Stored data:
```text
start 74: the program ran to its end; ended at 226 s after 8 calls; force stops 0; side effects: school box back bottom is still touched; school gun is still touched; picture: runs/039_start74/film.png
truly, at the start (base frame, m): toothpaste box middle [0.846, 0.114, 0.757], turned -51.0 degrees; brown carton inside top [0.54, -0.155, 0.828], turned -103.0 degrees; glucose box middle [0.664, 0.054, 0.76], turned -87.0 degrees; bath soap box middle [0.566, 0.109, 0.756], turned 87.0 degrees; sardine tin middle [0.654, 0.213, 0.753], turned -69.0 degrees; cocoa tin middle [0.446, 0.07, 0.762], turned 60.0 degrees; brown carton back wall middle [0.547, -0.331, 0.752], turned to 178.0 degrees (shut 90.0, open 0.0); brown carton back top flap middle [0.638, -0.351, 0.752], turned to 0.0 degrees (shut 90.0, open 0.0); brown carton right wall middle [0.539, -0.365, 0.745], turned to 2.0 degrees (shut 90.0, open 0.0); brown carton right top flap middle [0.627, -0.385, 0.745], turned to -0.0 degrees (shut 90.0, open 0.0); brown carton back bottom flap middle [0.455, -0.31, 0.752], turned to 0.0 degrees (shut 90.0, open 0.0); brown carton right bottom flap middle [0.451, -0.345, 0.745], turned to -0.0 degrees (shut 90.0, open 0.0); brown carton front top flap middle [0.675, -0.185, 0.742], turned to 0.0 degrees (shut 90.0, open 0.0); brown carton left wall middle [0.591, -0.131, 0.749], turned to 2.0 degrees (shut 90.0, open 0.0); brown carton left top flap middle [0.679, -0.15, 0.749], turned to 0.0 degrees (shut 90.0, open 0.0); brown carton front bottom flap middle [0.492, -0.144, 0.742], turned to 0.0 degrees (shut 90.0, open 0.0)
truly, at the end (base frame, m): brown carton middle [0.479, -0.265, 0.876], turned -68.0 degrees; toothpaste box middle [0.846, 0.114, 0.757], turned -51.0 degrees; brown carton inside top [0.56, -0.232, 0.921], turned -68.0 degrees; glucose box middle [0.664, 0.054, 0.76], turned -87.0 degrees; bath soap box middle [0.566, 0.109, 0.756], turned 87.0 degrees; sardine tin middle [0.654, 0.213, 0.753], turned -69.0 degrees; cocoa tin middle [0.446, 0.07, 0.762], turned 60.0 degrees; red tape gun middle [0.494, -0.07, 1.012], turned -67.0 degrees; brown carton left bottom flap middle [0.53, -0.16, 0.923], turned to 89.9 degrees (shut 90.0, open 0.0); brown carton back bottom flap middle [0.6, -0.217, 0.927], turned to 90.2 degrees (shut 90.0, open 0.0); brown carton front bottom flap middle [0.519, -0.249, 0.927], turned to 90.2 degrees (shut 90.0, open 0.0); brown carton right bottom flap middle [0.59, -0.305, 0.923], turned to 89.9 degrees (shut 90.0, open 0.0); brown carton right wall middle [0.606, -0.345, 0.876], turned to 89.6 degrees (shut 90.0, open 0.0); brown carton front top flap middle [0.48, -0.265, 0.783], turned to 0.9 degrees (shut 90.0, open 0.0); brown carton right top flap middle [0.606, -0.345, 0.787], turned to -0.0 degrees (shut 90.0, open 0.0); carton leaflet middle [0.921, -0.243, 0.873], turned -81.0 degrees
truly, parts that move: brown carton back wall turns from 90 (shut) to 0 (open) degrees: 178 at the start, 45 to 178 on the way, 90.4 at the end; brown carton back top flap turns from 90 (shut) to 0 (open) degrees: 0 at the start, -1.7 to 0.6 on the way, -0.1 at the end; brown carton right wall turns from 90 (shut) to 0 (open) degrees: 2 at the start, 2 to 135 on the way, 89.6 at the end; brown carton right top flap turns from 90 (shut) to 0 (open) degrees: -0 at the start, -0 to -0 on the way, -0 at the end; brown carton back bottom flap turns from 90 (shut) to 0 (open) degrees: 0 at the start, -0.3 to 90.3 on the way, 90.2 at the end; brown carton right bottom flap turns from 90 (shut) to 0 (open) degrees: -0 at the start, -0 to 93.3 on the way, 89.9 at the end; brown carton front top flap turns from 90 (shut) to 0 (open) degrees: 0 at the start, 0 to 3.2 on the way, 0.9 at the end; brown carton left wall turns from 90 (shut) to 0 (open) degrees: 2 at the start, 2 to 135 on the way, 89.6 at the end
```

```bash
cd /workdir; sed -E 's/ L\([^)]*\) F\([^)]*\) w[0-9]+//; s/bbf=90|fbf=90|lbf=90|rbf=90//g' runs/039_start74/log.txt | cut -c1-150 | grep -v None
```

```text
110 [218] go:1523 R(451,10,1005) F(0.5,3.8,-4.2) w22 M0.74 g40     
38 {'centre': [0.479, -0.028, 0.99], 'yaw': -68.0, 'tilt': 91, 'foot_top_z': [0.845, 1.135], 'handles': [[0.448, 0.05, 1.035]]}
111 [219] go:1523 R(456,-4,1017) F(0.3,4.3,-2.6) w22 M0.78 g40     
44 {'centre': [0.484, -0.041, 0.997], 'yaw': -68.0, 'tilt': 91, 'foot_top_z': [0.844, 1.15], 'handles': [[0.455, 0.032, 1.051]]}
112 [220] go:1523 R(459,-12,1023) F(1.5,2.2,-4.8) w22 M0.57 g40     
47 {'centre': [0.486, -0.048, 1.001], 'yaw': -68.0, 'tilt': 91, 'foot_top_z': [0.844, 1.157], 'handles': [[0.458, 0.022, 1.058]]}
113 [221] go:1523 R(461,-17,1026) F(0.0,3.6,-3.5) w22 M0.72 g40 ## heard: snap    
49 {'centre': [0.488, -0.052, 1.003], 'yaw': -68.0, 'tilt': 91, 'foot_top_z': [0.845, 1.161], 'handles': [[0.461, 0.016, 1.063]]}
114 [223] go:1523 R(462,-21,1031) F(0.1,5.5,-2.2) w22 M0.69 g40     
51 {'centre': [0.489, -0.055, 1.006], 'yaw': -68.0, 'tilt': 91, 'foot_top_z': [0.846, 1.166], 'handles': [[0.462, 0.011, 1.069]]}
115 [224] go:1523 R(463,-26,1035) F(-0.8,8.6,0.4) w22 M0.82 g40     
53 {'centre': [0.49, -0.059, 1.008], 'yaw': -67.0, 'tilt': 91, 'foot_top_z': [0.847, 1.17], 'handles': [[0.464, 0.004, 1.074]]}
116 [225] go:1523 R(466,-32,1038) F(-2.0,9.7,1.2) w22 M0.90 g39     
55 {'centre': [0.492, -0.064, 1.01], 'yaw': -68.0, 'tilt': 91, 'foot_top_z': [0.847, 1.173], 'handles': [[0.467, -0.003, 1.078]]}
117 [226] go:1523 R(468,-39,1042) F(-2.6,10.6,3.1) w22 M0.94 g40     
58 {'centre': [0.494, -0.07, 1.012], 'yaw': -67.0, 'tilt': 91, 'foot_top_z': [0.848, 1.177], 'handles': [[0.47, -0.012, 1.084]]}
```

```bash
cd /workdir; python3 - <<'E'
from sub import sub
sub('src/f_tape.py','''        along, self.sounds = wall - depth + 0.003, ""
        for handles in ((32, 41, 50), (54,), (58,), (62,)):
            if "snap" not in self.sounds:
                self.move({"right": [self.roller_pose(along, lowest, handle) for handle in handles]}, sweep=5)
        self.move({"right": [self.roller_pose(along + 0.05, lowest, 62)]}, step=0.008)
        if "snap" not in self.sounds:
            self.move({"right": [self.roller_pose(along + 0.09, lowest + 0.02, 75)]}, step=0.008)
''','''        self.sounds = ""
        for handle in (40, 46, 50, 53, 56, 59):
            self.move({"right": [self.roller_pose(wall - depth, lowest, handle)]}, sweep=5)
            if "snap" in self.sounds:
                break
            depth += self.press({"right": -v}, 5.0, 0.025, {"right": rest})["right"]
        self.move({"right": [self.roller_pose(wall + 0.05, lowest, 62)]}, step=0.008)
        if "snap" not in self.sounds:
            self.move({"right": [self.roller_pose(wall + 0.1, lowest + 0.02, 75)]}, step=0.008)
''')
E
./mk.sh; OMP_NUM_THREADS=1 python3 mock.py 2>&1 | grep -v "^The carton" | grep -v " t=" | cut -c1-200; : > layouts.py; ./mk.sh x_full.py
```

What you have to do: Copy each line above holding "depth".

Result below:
sub('src/f_tape.py','''        along, self.sounds = wall - depth + 0.003, ""
            self.move({"right": [self.roller_pose(wall - depth, lowest, handle)]}, sweep=5)
            depth += self.press({"right": -v}, 5.0, 0.025, {"right": rest})["right"]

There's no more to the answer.